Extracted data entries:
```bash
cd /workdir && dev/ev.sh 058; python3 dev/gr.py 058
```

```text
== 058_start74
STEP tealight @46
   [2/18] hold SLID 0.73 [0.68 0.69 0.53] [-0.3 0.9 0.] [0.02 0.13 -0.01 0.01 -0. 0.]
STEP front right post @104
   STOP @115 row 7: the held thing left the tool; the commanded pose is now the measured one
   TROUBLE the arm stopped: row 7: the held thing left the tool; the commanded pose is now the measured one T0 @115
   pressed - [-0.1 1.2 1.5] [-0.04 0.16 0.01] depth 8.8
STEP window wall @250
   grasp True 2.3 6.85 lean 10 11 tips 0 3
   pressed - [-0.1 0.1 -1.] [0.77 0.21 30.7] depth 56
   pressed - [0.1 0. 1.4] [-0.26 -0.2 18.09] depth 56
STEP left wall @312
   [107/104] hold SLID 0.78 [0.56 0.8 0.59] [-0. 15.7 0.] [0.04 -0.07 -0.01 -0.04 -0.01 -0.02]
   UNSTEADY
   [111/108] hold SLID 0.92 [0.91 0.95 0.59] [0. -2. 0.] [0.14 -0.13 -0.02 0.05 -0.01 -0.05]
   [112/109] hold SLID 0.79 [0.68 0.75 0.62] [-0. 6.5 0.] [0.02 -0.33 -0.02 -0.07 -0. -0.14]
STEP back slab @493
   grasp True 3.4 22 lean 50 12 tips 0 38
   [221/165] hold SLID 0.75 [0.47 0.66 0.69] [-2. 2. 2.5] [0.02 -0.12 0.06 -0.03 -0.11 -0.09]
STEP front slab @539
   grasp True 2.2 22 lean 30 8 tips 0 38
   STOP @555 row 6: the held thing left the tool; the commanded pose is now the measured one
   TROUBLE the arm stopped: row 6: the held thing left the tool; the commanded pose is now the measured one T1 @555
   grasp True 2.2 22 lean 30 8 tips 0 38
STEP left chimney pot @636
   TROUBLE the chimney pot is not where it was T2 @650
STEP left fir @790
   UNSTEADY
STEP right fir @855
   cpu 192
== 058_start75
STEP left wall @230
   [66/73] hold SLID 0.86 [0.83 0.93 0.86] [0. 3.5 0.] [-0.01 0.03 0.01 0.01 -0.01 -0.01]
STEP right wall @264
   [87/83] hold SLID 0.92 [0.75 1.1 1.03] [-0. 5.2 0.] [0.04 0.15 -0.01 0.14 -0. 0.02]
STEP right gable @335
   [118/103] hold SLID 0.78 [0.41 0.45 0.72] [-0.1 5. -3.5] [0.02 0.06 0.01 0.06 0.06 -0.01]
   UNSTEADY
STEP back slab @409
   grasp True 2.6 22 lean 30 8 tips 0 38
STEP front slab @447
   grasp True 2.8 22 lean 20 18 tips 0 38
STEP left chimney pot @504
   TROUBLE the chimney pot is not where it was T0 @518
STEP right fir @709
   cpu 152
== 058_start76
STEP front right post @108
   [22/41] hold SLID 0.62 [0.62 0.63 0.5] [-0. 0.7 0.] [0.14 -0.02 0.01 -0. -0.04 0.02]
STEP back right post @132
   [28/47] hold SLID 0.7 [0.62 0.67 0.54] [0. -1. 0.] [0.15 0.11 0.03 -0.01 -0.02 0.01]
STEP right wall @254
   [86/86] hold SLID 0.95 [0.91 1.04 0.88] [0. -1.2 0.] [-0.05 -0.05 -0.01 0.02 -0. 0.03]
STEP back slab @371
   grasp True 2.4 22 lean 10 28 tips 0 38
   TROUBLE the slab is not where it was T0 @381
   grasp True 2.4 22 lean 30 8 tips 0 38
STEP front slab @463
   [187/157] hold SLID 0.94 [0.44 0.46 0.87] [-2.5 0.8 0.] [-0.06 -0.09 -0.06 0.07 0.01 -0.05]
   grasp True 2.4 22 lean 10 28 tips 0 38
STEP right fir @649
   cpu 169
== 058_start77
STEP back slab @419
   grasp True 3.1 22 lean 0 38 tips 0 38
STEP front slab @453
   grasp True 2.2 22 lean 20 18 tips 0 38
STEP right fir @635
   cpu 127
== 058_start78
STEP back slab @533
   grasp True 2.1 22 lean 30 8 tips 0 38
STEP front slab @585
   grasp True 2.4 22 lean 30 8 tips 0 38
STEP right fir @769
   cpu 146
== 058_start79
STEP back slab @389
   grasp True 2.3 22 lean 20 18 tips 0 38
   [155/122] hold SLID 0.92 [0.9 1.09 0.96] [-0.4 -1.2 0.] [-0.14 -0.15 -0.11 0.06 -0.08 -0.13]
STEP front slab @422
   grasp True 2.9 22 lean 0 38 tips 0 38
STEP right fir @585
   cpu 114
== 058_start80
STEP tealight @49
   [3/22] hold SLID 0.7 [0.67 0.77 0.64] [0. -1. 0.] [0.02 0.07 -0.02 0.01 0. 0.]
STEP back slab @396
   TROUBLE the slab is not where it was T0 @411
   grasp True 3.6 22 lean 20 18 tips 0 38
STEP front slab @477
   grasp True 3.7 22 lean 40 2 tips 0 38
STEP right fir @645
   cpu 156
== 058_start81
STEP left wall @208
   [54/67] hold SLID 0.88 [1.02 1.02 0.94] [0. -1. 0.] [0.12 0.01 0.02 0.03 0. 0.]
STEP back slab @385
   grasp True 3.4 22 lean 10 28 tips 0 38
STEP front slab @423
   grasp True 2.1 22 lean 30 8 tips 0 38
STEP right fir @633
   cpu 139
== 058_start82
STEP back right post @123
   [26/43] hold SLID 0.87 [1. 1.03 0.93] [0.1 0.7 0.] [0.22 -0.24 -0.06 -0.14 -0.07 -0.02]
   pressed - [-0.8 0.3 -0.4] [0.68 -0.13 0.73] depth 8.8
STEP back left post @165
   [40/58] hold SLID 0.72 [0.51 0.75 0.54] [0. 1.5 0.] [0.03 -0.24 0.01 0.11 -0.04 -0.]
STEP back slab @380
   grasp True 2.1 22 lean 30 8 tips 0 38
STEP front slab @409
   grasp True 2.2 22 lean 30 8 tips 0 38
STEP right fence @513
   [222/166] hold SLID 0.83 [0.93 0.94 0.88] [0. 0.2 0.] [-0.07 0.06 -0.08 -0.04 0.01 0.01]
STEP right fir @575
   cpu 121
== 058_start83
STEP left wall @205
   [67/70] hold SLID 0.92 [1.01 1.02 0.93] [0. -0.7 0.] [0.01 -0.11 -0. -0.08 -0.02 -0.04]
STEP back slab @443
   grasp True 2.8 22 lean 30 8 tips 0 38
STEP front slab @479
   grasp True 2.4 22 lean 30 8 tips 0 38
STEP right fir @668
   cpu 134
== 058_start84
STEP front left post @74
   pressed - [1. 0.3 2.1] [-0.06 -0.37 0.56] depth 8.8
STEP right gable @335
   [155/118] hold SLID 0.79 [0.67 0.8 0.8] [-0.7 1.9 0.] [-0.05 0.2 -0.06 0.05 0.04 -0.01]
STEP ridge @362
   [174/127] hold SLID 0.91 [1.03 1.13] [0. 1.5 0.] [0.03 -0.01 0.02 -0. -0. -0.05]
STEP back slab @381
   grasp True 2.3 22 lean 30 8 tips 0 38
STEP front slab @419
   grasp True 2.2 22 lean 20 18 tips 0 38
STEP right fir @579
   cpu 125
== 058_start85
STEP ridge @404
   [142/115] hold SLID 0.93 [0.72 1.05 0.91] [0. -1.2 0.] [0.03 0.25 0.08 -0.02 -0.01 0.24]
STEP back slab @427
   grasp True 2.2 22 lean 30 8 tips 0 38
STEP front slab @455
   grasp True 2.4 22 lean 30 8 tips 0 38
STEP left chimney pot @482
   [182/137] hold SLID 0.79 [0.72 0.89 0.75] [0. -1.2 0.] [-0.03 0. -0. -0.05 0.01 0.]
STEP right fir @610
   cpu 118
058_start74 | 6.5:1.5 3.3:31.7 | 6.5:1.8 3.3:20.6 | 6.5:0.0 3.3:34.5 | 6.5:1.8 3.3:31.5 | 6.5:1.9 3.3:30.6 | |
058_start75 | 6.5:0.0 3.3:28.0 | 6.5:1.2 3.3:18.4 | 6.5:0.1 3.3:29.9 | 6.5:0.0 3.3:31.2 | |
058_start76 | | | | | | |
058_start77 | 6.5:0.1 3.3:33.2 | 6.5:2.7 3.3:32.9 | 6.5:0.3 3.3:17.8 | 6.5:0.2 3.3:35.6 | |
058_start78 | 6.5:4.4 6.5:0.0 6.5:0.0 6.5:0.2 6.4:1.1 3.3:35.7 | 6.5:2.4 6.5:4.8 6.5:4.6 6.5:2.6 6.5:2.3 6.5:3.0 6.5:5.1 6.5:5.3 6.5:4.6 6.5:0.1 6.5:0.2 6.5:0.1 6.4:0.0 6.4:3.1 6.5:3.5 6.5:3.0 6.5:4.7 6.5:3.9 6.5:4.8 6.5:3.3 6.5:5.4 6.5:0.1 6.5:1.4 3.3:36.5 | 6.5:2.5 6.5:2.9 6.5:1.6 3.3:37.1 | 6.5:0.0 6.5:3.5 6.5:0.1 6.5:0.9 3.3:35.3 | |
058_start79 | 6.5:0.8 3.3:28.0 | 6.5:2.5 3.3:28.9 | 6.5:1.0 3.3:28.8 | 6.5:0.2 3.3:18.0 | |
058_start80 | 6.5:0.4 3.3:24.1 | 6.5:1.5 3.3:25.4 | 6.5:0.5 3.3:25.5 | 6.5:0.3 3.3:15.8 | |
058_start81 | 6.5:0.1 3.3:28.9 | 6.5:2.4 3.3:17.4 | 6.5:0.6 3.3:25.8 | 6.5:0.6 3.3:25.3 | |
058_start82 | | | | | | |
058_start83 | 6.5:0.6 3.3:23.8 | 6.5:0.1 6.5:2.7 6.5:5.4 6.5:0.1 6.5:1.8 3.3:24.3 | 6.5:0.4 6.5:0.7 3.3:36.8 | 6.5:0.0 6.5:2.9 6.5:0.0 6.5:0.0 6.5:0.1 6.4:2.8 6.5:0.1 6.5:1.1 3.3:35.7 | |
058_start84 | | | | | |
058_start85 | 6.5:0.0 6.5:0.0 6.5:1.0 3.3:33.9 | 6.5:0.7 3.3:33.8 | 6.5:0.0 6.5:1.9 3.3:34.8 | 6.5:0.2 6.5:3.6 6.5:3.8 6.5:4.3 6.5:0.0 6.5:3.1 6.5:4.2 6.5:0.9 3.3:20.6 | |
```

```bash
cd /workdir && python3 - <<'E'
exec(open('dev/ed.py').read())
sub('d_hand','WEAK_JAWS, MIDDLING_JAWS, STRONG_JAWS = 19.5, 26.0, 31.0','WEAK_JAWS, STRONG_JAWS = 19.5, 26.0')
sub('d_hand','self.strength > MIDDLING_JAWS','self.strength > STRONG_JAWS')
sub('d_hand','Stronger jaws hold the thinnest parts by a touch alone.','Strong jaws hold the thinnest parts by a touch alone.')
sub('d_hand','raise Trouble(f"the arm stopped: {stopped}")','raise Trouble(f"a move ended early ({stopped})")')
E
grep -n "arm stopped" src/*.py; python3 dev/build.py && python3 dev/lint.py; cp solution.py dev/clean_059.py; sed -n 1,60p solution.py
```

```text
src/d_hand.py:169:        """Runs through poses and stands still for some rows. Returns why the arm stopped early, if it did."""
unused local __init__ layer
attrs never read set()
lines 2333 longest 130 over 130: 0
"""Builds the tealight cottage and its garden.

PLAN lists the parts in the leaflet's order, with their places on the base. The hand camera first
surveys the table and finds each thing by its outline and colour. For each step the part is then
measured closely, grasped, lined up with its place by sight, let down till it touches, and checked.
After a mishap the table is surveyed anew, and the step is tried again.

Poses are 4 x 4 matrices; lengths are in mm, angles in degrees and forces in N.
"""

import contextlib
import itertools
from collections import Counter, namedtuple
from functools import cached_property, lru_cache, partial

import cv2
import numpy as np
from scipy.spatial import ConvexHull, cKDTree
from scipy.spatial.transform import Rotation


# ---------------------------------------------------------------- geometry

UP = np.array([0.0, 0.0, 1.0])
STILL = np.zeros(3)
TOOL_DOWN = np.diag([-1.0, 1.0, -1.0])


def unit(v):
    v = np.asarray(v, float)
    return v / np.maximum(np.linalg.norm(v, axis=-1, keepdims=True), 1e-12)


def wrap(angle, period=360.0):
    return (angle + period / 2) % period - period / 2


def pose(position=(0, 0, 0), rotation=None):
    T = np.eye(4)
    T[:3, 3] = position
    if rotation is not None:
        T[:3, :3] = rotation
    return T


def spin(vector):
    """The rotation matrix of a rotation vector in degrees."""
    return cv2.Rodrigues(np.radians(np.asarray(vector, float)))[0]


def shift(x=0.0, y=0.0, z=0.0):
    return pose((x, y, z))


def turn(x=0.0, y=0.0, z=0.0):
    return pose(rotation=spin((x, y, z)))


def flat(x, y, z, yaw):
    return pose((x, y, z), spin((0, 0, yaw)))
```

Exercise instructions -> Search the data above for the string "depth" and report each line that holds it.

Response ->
   pressed - [-0.1 1.2 1.5] [-0.04 0.16 0.01] depth 8.8
   pressed - [-0.1 0.1 -1.] [0.77 0.21 30.7] depth 56
   pressed - [0.1 0. 1.4] [-0.26 -0.2 18.09] depth 56
   pressed - [-0.8 0.3 -0.4] [0.68 -0.13 0.73] depth 8.8
   pressed - [1. 0.3 2.1] [-0.06 -0.37 0.56] depth 8.8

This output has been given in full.